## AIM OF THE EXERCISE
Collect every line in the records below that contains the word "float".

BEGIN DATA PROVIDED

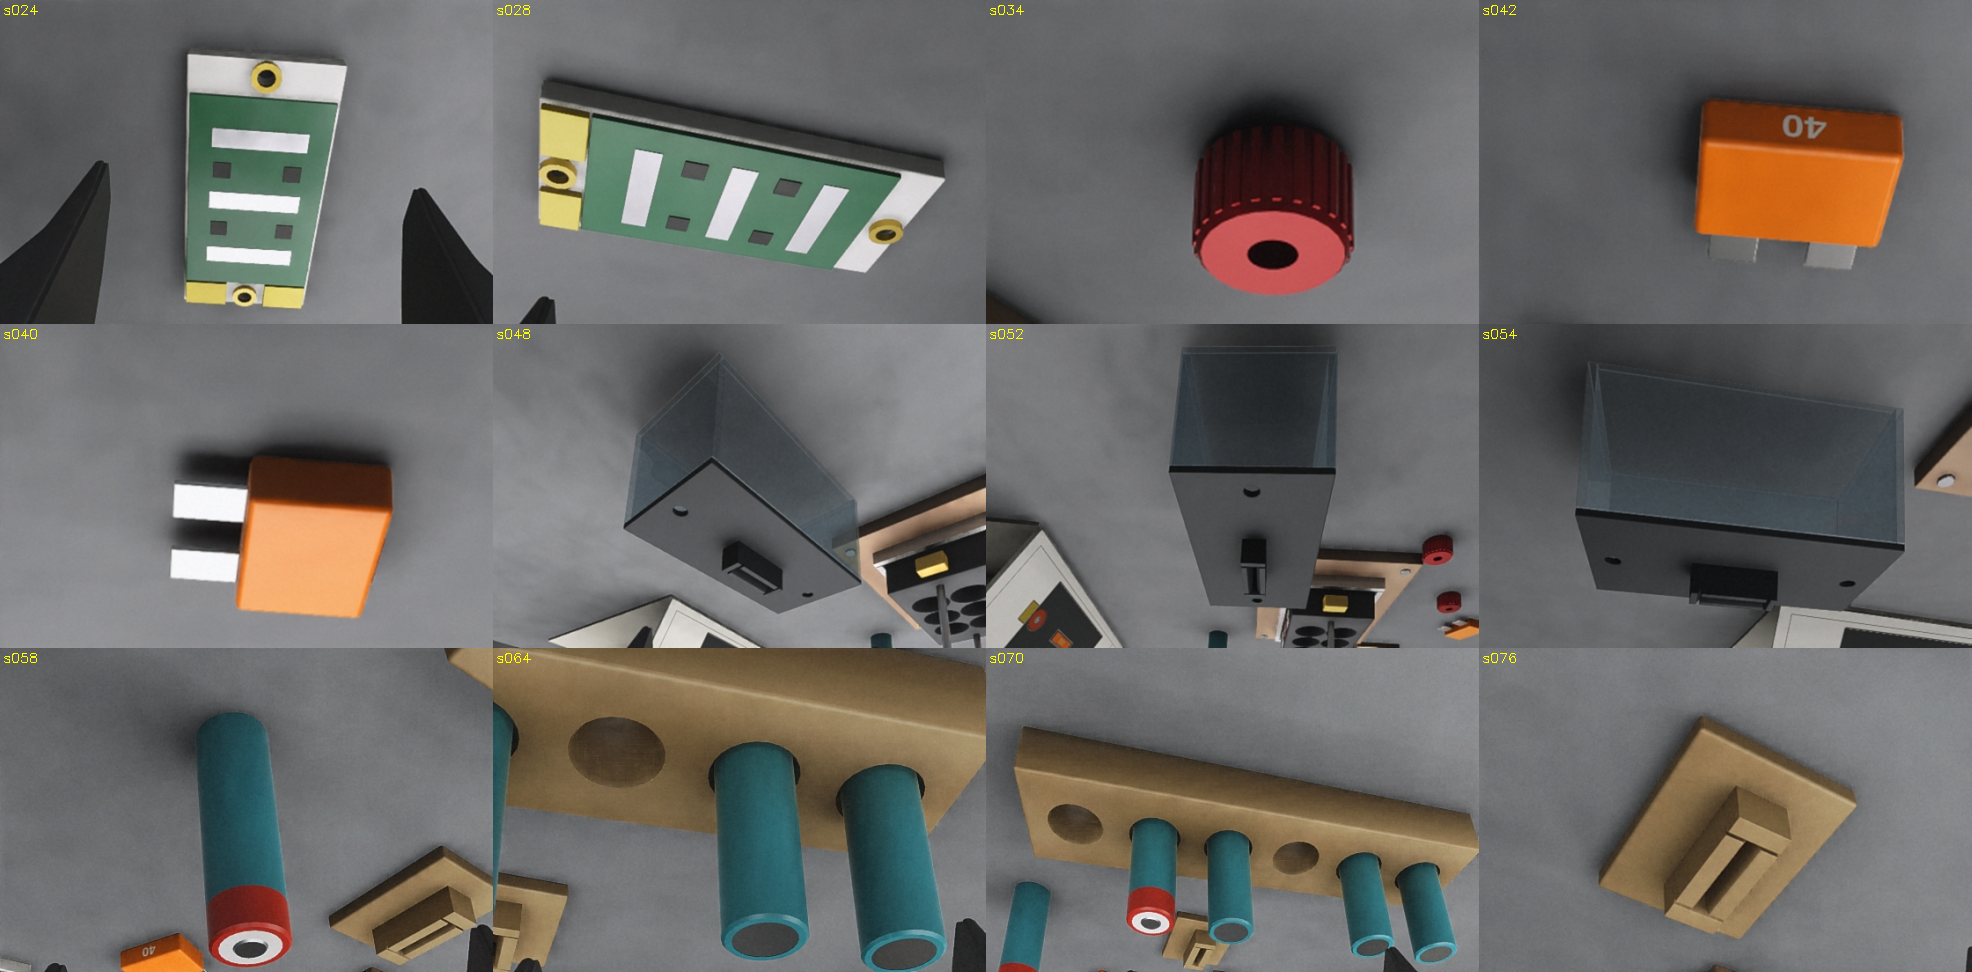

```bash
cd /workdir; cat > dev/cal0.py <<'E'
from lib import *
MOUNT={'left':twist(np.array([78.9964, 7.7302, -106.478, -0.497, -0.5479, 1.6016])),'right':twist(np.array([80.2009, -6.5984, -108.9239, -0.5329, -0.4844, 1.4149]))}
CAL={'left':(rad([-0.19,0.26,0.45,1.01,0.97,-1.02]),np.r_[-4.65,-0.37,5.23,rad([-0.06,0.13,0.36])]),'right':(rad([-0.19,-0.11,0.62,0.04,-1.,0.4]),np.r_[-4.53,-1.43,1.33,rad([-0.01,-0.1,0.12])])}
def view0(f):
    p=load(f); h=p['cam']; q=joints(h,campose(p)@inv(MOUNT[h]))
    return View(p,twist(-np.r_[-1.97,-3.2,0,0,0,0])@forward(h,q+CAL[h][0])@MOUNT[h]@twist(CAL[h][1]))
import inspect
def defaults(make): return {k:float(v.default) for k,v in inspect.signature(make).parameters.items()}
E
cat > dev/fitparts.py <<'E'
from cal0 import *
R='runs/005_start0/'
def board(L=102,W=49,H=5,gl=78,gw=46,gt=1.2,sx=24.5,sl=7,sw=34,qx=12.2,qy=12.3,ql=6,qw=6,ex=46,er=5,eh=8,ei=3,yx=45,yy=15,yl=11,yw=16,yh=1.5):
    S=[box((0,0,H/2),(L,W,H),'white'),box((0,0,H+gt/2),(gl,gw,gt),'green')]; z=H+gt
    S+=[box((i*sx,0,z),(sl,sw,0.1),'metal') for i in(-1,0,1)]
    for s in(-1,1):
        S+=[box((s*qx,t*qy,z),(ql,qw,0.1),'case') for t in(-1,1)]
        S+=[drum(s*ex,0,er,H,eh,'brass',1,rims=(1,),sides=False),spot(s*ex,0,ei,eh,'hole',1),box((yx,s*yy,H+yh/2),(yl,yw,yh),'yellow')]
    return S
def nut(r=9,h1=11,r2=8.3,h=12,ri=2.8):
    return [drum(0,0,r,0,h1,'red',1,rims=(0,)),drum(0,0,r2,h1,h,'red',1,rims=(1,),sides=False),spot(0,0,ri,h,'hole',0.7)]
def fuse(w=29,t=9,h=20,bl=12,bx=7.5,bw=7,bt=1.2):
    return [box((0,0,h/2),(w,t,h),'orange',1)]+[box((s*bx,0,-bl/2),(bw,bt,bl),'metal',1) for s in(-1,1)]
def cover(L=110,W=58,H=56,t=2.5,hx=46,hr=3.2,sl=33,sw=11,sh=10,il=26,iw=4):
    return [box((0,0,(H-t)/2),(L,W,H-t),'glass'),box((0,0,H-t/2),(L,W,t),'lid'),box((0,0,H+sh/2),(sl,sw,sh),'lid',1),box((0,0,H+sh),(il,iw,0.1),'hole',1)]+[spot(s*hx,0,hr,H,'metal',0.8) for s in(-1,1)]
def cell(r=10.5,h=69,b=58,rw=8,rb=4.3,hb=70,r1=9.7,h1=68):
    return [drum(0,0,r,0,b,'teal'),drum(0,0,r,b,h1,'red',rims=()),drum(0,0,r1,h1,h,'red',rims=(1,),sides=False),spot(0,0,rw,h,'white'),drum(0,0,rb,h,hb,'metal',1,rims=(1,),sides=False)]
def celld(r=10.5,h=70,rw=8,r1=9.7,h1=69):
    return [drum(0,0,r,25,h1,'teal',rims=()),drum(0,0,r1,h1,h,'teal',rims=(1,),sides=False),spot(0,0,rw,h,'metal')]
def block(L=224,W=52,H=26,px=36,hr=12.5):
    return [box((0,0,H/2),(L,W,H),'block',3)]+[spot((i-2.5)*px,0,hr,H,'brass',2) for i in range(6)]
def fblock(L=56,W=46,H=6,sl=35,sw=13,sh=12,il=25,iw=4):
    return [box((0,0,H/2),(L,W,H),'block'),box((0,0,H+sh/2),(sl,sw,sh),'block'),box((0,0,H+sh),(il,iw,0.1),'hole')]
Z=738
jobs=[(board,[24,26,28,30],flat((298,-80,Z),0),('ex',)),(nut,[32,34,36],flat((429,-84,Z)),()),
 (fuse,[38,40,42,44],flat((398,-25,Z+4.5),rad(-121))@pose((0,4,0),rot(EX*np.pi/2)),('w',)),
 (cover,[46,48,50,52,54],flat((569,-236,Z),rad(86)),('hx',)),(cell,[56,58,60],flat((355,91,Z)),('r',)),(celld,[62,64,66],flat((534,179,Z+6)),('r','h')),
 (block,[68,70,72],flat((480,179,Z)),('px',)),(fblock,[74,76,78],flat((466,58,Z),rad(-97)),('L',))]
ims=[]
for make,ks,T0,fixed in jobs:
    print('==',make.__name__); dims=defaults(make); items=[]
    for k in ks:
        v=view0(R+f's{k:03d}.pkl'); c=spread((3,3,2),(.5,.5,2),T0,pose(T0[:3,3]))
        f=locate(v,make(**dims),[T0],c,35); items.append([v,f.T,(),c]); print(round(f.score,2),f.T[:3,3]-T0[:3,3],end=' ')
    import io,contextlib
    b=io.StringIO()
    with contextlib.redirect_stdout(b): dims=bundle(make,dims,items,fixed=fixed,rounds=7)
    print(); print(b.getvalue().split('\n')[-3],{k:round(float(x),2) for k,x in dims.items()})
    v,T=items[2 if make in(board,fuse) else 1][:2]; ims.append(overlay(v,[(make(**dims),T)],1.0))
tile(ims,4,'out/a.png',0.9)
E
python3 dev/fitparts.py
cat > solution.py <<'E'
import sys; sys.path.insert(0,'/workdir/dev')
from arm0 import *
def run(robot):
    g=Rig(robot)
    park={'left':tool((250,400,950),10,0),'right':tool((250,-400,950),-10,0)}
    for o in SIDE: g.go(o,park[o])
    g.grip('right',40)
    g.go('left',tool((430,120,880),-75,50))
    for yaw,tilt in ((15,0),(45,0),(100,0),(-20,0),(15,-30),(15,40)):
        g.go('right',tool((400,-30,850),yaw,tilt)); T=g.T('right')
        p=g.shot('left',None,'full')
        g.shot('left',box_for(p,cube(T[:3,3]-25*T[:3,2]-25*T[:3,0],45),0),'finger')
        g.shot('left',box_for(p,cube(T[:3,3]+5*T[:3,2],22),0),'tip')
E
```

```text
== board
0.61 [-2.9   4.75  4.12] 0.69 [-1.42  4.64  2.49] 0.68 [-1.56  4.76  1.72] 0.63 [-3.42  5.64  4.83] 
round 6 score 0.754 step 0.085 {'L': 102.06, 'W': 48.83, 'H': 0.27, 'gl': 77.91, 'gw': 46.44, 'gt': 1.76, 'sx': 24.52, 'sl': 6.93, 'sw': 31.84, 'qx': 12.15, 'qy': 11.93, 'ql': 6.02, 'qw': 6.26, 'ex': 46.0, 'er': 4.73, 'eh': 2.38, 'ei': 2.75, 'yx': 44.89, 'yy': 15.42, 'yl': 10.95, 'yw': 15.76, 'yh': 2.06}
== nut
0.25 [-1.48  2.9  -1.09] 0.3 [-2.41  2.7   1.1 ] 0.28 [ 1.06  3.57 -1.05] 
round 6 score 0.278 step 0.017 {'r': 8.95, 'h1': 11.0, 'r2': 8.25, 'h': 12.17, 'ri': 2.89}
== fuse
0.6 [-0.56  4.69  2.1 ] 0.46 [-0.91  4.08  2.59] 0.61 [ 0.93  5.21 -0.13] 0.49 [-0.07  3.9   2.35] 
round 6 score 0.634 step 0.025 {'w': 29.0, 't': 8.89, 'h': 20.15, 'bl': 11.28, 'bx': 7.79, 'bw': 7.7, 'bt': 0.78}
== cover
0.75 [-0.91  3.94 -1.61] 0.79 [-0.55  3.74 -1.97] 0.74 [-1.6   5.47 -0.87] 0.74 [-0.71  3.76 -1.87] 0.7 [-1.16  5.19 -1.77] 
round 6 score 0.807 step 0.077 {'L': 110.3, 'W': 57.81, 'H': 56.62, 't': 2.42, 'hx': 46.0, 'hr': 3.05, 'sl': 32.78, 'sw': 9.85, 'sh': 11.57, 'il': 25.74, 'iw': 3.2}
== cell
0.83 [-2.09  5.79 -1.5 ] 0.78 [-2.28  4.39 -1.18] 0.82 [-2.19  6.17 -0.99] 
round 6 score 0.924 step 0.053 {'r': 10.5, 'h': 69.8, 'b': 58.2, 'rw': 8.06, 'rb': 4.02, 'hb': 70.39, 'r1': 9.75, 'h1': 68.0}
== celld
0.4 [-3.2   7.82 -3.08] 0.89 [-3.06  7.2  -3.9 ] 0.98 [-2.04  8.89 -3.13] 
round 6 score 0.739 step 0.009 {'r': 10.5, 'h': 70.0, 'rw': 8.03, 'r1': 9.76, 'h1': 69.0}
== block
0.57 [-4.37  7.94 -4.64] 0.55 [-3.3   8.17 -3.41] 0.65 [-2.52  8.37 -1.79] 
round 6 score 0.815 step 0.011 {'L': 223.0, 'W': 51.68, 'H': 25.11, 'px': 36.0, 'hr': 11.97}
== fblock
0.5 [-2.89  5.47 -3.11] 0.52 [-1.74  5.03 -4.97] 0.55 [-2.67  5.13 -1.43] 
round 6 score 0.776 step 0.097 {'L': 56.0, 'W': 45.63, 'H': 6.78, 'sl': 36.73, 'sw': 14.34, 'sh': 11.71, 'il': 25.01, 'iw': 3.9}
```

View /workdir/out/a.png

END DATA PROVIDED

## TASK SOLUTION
def defaults(make): return {k:float(v.default) for k,v in inspect.signature(make).parameters.items()}
    print(); print(b.getvalue().split('\n')[-3],{k:round(float(x),2) for k,x in dims.items()})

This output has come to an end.